Death toll from Syria-Turkey quake crosses 8700. More than 8,700 people have officially died as a result of a terrible earthquake that struck Turkey and Syria on Wednesday, and rescuers cautioned that this number would likely rise when more families are found trapped under the rubble.
Many people in Turkey spent a second night sleeping in their cars or on the streets using blankets because they were afraid to enter the structures affected by Monday’s 7.8 magnitude earthquake, the deadliest in the country since 1999.
“Where are the tents, where are food trucks?” said Melek, 64, in the southern city of Antakya, adding that she had not seen any rescue teams.
“We haven’t seen any food distribution here unlike previous disasters in our country. We survived the earthquake, but we will die here due to hunger or cold here.”
With the scale of the disaster becoming ever more apparent, the death toll – now 6,234 in Turkey – looks likely to keep on rising.

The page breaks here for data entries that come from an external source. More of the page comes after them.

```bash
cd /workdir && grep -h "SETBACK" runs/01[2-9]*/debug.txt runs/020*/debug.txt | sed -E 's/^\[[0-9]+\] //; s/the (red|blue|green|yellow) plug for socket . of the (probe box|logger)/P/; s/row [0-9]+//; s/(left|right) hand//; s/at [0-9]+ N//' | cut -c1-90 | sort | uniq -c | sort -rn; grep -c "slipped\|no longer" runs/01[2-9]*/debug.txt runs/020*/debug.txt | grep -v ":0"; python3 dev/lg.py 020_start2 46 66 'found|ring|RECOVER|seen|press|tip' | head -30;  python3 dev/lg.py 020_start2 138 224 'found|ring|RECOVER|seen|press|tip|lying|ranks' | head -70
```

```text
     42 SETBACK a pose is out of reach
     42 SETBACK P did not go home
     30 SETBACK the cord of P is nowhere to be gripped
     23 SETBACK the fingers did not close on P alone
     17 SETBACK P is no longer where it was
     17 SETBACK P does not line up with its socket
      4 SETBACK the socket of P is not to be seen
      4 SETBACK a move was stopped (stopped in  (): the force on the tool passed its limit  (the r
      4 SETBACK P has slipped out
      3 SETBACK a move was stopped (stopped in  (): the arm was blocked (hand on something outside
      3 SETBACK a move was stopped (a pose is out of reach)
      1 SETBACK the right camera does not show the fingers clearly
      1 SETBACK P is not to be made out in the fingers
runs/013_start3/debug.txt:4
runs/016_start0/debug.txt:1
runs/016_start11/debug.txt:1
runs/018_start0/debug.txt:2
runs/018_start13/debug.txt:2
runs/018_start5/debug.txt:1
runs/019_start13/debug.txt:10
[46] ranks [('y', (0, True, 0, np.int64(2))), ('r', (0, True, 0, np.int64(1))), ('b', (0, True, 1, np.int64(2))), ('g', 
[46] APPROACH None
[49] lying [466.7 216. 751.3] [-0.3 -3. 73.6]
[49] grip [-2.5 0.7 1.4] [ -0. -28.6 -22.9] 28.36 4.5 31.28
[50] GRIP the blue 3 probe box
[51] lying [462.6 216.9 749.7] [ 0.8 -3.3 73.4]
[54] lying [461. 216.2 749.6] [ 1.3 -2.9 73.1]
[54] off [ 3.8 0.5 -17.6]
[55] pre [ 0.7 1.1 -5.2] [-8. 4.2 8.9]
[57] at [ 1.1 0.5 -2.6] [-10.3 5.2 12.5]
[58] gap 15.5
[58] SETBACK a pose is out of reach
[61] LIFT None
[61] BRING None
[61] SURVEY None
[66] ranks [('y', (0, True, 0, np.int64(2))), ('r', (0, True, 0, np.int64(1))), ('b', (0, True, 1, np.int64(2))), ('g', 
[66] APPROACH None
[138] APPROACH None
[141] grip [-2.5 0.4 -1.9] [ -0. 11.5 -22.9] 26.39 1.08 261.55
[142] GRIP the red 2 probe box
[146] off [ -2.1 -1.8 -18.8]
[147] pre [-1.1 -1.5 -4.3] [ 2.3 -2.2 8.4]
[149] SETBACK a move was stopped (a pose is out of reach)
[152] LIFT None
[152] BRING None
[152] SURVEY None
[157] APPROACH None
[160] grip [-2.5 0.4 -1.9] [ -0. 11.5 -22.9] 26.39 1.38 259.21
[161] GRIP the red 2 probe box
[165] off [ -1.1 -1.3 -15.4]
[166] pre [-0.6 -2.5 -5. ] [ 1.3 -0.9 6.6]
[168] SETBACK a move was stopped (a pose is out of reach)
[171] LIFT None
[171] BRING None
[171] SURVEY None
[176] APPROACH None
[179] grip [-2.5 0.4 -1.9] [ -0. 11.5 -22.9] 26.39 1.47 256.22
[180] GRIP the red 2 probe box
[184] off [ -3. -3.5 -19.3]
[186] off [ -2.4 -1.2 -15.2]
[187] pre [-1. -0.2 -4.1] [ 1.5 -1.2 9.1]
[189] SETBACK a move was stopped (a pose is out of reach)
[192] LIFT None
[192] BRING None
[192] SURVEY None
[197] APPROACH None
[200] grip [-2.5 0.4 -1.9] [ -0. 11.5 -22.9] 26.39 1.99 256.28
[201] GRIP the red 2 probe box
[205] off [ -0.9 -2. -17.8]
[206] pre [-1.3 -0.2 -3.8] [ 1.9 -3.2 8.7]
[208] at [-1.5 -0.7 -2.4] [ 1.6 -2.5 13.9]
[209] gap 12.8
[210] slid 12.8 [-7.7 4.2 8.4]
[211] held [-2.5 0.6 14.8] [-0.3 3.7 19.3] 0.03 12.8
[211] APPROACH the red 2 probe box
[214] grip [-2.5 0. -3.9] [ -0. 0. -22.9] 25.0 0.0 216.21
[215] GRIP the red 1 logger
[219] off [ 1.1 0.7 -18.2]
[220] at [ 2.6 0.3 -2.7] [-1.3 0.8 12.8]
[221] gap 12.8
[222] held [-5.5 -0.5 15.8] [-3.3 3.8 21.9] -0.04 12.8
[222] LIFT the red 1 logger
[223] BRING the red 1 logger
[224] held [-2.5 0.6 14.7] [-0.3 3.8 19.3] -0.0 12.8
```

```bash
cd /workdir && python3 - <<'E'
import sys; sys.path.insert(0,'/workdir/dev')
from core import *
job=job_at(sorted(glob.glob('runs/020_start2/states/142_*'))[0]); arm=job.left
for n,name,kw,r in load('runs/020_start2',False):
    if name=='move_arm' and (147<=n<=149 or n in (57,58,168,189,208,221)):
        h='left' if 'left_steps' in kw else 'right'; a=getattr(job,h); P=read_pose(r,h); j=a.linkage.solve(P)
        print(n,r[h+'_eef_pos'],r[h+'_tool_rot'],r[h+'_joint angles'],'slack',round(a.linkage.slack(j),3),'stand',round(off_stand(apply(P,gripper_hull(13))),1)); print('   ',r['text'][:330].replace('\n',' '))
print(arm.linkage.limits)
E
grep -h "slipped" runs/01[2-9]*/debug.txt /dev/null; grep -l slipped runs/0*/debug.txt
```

According to the Syrian government, the death toll from the Syria-Turkey quake crosses 8700 and a rescue organisation working in the rebel-held northwest of the country, the death toll in neighbouring Syria, which has already been devastated by 11 years of war increased by more than 2,500 overnight.
Ten provinces in Turkey have been placed under emergency rule by President Tayyip Erdogan. However, locals in several affected Turkish cities have expressed their rage and hopelessness over what they believe to be a slow and insufficient reaction from the authorities.
The initial quake struck just after 4 a.m. on Monday, the dead of night in the dead of winter, giving the sleeping population little chance to react.
Erdogan, facing a tight election in May, is expected to visit some of the affected areas on Wednesday.
Turkish authorities say some 13.5 million people were affected in an area spanning roughly 450 km (280 miles) from Adana in the west to Diyarbakir in the east – broader than that between Boston and Philadelphia, or Amsterdam and Paris.
The earthquake in Turkey and northern Syria caused thousands of buildings, including hospitals, schools, and apartment buildings, to collapse, inflicted tens of thousands of injuries, and rendered untold numbers of people homeless. Hours later, another, the nearly identical earthquake struck the region.
Rescue teams have had difficulty getting to some of the worst-affected communities due to damaged roads, bad weather, a lack of supplies, and a lack of heavy equipment. There are some places without electricity and gasoline.
Aid workers expressed special alarm about the situation in Syria, where there were already more people in need of assistance than at any other time since the conflict broke out and shattered the country, hampering relief efforts.